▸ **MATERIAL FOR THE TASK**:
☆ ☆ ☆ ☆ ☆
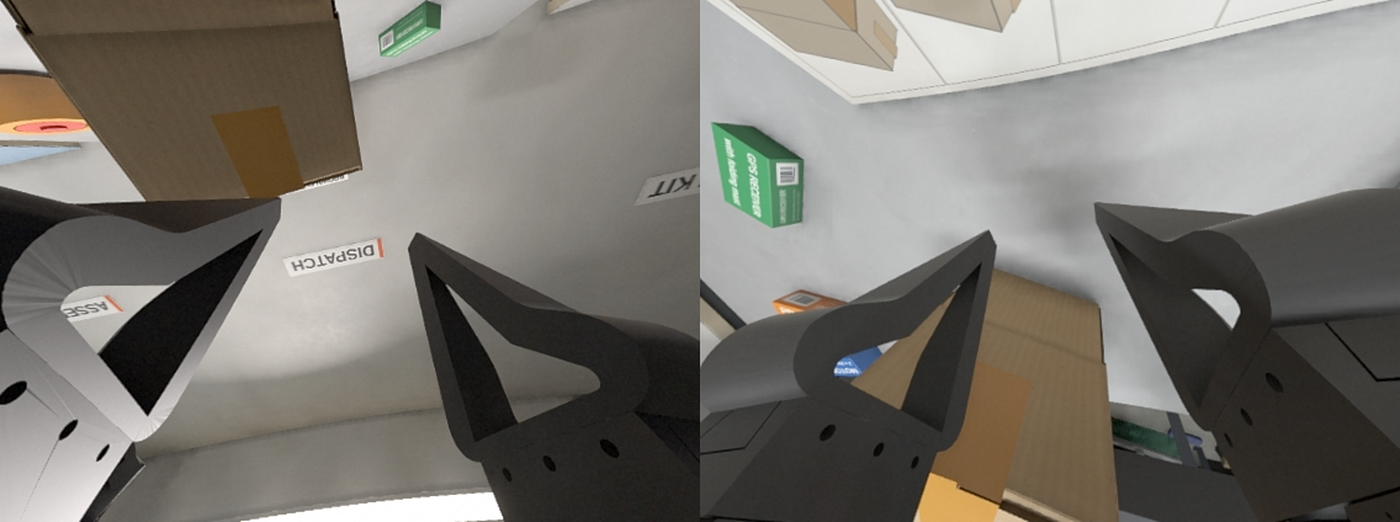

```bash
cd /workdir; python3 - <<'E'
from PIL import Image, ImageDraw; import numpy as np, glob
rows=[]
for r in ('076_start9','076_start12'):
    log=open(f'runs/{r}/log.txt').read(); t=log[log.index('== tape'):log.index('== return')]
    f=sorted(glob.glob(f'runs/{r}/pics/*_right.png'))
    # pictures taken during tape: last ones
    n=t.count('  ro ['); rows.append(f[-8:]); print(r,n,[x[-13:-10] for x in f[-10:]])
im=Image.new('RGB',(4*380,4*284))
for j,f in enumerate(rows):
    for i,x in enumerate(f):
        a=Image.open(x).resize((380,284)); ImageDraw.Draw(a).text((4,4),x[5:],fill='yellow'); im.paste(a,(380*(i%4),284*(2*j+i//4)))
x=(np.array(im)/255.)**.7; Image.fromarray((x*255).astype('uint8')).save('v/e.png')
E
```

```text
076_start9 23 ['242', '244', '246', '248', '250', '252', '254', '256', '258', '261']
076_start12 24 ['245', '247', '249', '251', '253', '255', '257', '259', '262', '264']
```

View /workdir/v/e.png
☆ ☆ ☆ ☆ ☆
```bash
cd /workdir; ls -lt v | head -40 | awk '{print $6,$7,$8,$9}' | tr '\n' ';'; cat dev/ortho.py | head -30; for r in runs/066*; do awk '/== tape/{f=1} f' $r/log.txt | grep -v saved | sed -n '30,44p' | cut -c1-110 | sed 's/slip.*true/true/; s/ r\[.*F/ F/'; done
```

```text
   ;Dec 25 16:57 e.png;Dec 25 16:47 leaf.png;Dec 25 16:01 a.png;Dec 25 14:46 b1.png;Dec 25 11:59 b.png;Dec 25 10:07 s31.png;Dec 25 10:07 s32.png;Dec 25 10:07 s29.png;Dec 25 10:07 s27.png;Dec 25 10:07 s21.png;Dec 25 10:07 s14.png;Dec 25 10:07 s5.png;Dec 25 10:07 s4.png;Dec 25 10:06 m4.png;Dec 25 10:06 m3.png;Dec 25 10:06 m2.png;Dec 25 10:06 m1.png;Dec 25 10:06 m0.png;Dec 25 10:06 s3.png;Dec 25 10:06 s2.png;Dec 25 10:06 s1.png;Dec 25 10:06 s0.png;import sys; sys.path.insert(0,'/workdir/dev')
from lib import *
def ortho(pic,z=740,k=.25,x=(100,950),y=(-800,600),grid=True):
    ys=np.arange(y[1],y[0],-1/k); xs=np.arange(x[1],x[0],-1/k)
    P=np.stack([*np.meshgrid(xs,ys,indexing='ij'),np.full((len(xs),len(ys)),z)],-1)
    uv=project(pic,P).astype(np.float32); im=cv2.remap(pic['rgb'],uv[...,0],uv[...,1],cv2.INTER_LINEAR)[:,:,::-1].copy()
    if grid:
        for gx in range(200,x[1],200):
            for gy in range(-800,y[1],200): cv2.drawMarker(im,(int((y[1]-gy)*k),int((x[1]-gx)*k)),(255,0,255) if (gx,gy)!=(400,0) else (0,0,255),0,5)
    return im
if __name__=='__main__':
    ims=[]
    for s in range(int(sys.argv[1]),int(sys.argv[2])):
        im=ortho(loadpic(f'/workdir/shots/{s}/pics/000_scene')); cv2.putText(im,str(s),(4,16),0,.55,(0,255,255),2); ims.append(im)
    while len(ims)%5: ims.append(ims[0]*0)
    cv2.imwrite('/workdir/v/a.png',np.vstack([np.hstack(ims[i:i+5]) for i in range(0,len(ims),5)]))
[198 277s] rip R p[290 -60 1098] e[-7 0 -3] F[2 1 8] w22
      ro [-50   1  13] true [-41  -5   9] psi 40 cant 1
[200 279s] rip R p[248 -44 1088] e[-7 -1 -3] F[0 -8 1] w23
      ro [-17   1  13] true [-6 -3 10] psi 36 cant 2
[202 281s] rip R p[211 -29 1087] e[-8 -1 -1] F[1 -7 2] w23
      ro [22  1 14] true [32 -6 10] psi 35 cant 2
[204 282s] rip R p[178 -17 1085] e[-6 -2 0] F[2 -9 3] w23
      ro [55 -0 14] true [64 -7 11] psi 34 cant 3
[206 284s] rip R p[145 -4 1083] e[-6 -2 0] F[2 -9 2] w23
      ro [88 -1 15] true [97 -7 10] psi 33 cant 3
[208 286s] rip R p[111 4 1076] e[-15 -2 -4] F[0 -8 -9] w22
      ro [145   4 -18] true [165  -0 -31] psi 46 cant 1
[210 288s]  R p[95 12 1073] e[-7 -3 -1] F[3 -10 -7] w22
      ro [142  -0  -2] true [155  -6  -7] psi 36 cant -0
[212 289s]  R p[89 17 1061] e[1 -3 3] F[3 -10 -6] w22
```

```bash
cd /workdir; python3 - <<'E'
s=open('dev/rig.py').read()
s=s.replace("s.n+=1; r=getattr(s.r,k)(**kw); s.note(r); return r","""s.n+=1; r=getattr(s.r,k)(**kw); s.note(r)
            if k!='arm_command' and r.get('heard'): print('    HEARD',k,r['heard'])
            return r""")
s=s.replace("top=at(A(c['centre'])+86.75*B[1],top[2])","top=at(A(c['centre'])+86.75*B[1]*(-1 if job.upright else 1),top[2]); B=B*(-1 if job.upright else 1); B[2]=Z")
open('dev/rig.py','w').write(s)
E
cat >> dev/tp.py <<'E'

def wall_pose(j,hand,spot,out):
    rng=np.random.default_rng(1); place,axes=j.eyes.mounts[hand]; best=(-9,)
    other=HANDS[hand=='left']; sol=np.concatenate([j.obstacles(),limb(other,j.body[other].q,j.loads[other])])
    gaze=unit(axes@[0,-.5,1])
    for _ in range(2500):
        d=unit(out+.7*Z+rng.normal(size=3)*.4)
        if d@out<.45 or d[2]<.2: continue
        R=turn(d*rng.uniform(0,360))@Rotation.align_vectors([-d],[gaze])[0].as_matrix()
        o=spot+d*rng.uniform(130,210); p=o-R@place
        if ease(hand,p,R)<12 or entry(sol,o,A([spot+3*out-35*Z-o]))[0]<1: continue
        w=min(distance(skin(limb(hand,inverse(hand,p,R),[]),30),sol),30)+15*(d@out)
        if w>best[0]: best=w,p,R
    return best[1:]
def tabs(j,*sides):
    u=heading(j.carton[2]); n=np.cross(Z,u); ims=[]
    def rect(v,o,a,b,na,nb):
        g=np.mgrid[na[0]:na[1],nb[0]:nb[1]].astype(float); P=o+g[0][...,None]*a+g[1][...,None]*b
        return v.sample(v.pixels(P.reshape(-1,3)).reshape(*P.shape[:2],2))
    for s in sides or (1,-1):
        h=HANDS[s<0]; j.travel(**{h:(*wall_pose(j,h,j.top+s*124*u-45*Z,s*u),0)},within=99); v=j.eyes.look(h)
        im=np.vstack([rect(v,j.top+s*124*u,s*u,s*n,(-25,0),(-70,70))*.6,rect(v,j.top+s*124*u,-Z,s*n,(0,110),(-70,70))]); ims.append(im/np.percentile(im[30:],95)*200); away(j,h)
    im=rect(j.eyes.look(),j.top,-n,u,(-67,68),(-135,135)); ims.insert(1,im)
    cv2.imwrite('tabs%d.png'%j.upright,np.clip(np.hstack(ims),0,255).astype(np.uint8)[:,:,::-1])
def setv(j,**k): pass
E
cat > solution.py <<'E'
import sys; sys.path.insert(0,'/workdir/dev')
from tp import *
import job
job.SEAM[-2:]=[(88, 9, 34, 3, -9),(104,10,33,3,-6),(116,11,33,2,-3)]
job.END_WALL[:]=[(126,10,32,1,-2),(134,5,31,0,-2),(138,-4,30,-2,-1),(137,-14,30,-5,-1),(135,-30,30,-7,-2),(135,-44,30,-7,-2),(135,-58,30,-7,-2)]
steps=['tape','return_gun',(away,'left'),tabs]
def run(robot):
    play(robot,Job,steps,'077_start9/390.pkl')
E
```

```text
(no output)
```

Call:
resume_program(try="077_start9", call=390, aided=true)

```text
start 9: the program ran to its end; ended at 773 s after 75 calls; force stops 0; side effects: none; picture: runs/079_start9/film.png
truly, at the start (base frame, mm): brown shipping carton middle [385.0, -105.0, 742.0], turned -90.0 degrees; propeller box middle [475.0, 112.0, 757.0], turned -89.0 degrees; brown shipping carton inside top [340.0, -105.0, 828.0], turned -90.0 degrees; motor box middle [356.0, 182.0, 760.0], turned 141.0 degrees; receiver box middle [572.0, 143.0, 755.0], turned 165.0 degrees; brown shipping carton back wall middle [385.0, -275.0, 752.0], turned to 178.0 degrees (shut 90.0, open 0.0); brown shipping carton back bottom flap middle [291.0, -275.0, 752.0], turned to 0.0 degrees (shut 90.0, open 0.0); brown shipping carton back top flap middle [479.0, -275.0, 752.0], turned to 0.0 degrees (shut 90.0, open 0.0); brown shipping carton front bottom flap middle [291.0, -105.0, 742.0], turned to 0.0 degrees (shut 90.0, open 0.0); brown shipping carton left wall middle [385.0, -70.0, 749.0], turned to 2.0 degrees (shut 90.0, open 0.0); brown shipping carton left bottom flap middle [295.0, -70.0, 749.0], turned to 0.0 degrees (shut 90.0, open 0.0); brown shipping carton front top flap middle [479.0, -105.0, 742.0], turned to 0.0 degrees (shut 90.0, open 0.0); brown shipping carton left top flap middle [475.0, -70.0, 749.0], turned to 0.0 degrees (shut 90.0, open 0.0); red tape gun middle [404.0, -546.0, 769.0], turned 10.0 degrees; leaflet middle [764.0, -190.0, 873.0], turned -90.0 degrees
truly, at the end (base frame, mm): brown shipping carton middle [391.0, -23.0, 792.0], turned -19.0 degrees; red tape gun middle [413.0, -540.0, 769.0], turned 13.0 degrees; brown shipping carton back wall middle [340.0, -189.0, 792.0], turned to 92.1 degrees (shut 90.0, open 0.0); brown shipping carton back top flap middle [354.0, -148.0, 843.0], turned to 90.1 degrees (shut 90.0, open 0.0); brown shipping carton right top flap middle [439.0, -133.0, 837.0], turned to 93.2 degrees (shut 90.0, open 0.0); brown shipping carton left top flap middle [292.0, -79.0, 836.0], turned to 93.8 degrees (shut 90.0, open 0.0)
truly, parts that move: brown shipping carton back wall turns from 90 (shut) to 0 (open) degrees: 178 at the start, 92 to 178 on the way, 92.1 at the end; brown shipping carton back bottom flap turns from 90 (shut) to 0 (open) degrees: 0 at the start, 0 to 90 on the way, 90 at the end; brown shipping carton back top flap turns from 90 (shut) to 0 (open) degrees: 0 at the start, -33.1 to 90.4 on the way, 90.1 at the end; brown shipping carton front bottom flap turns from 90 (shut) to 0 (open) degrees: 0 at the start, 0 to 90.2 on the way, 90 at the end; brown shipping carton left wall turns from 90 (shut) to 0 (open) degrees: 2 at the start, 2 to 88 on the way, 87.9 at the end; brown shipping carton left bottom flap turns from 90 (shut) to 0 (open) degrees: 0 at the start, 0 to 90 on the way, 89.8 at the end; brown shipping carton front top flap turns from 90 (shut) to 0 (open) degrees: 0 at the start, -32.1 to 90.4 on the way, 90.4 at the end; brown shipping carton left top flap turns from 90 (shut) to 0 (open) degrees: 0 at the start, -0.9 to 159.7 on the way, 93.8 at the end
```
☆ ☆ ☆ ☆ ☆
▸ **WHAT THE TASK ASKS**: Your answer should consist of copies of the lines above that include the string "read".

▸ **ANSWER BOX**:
    log=open(f'runs/{r}/log.txt').read(); t=log[log.index('== tape'):log.index('== return')]
s=open('dev/rig.py').read()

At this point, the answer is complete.